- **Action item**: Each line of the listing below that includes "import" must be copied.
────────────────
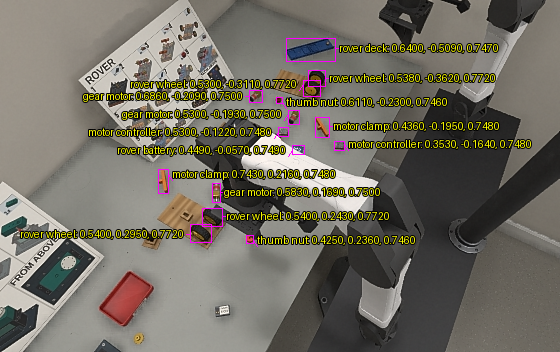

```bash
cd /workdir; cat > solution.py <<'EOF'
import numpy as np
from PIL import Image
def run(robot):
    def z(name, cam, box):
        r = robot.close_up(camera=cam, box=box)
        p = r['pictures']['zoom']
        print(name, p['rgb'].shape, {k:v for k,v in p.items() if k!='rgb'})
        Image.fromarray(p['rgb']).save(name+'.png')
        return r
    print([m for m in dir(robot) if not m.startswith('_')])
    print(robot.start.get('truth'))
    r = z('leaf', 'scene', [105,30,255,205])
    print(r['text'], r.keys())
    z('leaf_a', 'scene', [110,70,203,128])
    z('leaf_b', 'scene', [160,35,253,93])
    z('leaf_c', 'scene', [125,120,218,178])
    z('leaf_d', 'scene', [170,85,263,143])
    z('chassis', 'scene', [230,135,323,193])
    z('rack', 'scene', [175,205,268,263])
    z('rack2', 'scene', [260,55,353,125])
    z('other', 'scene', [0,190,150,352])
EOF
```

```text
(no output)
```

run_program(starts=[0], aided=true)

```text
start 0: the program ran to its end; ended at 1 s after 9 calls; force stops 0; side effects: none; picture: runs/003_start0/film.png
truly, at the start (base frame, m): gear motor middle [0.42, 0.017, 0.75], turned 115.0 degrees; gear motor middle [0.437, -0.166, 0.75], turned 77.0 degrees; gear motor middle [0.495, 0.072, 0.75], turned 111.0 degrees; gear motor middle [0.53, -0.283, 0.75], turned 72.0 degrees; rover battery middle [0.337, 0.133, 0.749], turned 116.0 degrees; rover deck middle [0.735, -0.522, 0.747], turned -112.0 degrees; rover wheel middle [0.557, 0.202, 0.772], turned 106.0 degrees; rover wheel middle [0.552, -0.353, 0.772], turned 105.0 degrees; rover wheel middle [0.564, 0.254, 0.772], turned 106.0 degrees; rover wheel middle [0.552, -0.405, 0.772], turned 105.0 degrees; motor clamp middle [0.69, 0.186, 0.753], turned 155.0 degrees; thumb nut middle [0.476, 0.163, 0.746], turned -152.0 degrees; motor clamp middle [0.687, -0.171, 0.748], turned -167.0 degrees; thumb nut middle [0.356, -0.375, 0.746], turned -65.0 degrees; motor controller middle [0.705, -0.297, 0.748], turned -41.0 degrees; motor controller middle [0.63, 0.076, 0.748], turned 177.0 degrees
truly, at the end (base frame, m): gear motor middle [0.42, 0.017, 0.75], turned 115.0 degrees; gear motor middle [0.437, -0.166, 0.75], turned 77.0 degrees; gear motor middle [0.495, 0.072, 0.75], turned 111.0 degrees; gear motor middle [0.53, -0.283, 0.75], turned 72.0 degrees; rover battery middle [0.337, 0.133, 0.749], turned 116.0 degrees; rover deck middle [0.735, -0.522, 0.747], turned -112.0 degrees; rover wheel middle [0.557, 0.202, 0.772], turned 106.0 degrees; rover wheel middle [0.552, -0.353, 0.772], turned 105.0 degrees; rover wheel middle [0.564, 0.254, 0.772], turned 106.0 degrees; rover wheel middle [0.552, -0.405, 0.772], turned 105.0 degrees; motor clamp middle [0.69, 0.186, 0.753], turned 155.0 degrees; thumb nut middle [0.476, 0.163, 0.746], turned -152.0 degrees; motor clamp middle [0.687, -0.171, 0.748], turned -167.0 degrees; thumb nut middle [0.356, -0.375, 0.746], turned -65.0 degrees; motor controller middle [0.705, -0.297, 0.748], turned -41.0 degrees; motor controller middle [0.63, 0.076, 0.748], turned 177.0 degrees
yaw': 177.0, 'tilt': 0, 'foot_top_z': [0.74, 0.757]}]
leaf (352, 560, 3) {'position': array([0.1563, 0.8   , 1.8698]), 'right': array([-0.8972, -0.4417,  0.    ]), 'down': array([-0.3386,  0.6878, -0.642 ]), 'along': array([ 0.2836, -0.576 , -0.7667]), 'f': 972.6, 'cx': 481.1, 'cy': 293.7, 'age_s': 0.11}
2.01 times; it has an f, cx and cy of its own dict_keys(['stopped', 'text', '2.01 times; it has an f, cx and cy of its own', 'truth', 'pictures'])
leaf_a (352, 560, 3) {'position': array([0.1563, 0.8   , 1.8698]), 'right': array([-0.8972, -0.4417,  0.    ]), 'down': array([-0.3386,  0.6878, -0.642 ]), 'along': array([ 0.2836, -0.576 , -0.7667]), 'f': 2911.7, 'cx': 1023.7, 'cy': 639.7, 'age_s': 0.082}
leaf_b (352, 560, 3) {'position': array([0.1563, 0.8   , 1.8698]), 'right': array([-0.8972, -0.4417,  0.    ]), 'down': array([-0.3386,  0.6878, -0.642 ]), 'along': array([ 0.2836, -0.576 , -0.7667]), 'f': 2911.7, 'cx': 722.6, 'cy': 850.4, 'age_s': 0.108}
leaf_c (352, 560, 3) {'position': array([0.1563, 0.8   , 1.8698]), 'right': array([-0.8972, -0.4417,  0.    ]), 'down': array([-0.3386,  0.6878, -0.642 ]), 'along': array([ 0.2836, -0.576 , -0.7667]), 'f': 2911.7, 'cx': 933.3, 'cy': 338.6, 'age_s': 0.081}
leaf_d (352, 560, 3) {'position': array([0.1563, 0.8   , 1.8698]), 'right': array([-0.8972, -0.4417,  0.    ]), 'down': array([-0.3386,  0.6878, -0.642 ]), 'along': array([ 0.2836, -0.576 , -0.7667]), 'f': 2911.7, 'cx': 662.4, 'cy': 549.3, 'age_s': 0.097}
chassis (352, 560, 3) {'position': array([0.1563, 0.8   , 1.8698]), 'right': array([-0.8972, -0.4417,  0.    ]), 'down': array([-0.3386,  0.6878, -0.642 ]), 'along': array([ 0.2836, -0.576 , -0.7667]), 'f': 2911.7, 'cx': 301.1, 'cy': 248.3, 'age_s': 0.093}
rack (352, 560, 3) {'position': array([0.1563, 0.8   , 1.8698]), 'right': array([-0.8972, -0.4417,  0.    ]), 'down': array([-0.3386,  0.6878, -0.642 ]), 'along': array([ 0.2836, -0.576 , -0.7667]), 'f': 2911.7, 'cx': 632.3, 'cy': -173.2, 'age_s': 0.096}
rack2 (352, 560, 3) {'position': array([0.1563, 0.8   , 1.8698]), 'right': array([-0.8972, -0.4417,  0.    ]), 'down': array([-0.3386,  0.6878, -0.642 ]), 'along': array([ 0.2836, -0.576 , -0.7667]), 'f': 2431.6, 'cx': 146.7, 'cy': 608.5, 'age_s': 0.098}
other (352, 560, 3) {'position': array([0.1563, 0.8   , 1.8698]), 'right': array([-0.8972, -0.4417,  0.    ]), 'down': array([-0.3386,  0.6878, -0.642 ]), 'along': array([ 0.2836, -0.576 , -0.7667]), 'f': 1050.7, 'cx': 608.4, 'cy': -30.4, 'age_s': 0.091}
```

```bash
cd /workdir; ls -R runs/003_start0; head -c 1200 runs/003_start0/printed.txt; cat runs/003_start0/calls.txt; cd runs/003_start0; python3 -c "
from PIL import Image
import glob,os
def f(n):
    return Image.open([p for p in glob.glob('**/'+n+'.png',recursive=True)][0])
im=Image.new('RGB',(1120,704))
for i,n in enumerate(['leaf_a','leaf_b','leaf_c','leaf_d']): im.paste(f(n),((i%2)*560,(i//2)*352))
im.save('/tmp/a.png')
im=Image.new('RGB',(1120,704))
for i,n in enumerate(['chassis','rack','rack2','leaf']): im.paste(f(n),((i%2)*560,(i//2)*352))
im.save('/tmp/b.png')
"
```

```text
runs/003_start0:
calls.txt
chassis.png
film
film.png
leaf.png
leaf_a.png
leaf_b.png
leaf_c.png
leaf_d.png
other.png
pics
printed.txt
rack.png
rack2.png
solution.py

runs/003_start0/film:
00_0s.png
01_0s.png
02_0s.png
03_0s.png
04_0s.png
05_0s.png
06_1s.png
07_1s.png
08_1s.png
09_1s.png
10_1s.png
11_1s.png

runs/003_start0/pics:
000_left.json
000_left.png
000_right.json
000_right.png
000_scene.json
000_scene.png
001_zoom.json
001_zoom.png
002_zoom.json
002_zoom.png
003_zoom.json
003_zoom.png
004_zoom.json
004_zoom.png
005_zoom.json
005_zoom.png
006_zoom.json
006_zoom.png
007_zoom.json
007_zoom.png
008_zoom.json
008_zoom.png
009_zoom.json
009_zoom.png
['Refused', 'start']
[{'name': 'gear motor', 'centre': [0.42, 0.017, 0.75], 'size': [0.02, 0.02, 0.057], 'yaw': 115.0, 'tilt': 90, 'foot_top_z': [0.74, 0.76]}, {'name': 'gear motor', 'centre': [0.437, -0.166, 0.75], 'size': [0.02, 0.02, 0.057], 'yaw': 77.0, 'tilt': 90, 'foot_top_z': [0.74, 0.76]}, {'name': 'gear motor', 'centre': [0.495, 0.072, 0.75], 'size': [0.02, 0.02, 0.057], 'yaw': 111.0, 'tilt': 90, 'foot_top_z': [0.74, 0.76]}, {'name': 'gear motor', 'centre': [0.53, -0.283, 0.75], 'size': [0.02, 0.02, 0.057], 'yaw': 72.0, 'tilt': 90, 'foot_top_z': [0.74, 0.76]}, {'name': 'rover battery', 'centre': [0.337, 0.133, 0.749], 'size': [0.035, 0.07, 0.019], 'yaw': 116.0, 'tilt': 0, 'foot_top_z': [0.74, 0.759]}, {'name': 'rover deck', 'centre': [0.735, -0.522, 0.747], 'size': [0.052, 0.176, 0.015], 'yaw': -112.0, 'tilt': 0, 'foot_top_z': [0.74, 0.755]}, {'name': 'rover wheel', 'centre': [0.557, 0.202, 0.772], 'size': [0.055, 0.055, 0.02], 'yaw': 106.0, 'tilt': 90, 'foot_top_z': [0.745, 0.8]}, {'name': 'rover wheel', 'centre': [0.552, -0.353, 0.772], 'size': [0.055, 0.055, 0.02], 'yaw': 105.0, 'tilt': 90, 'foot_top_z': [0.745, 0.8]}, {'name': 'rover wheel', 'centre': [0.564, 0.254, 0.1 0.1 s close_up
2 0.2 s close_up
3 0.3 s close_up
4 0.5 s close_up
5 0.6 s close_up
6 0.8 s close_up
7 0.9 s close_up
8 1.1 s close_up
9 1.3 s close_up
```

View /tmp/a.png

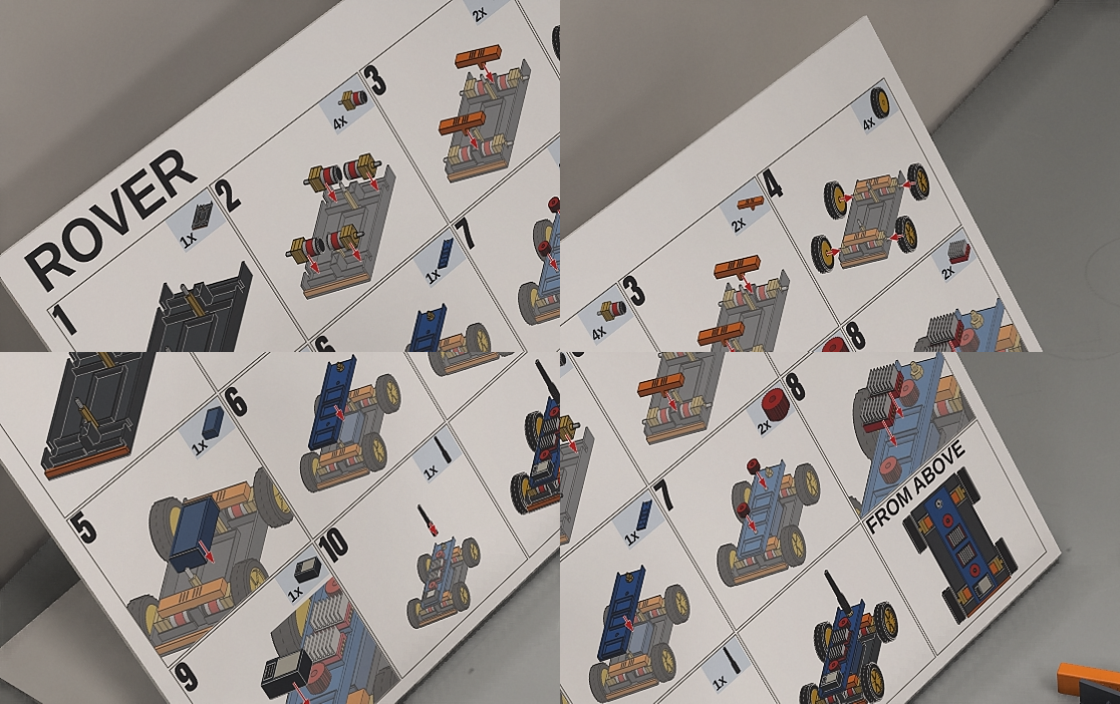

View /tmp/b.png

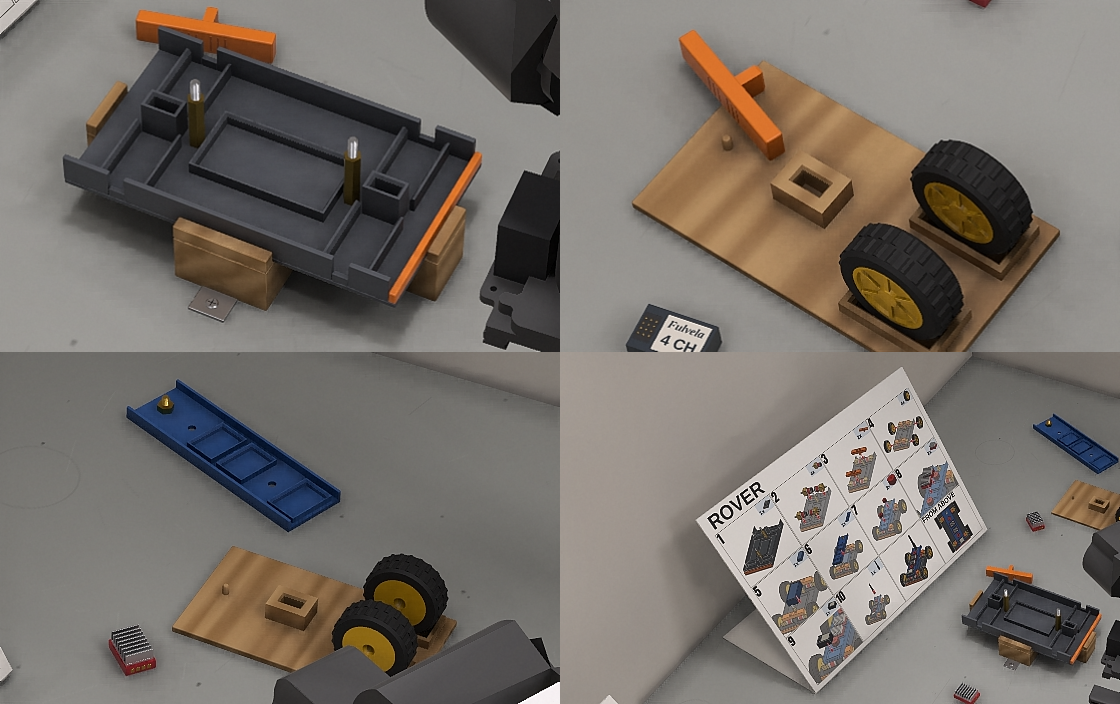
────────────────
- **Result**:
import numpy as np
from PIL import Image
from PIL import Image
import glob,os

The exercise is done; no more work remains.